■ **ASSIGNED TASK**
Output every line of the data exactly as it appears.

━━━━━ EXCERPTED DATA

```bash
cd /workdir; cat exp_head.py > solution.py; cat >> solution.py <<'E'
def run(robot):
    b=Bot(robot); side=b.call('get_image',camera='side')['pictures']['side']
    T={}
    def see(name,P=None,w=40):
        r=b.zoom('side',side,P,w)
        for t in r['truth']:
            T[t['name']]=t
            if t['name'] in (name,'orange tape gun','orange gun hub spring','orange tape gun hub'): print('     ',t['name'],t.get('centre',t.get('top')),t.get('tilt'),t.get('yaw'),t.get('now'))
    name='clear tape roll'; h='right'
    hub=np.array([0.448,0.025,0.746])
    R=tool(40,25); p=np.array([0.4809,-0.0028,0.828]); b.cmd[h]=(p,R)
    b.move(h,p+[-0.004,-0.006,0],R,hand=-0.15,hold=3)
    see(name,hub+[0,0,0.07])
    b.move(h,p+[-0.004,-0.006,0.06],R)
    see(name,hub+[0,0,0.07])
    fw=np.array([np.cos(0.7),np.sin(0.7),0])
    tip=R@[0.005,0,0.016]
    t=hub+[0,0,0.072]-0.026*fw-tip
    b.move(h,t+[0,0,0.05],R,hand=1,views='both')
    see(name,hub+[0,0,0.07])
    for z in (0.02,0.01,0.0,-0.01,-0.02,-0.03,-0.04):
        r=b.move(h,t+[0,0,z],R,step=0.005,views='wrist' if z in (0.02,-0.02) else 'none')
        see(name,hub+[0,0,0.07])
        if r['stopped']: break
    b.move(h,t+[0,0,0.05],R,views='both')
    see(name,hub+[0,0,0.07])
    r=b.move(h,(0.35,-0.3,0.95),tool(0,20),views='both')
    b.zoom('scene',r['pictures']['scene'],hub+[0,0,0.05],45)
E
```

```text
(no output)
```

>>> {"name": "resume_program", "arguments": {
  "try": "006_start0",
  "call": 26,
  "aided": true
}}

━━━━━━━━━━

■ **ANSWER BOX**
```bash
cd /workdir; cat exp_head.py > solution.py; cat >> solution.py <<'E'
def run(robot):
    b=Bot(robot); side=b.call('get_image',camera='side')['pictures']['side']
    T={}
    def see(name,P=None,w=40):
        r=b.zoom('side',side,P,w)
        for t in r['truth']:
            T[t['name']]=t
            if t['name'] in (name,'orange tape gun','orange gun hub spring','orange tape gun hub'): print('     ',t['name'],t.get('centre',t.get('top')),t.get('tilt'),t.get('yaw'),t.get('now'))
    name='clear tape roll'; h='right'
    hub=np.array([0.448,0.025,0.746])
    R=tool(40,25); p=np.array([0.4809,-0.0028,0.828]); b.cmd[h]=(p,R)
    b.move(h,p+[-0.004,-0.006,0],R,hand=-0.15,hold=3)
    see(name,hub+[0,0,0.07])
    b.move(h,p+[-0.004,-0.006,0.06],R)
    see(name,hub+[0,0,0.07])
    fw=np.array([np.cos(0.7),np.sin(0.7),0])
    tip=R@[0.005,0,0.016]
    t=hub+[0,0,0.072]-0.026*fw-tip
    b.move(h,t+[0,0,0.05],R,hand=1,views='both')
    see(name,hub+[0,0,0.07])
    for z in (0.02,0.01,0.0,-0.01,-0.02,-0.03,-0.04):
        r=b.move(h,t+[0,0,z],R,step=0.005,views='wrist' if z in (0.02,-0.02) else 'none')
        see(name,hub+[0,0,0.07])
        if r['stopped']: break
    b.move(h,t+[0,0,0.05],R,views='both')
    see(name,hub+[0,0,0.07])
    r=b.move(h,(0.35,-0.3,0.95),tool(0,20),views='both')
    b.zoom('scene',r['pictures']['scene'],hub+[0,0,0.05],45)
E
```

```text
(no output)
```

>>> {"name": "resume_program", "arguments": {
  "try": "006_start0",
  "call": 26,
  "aided": true
}}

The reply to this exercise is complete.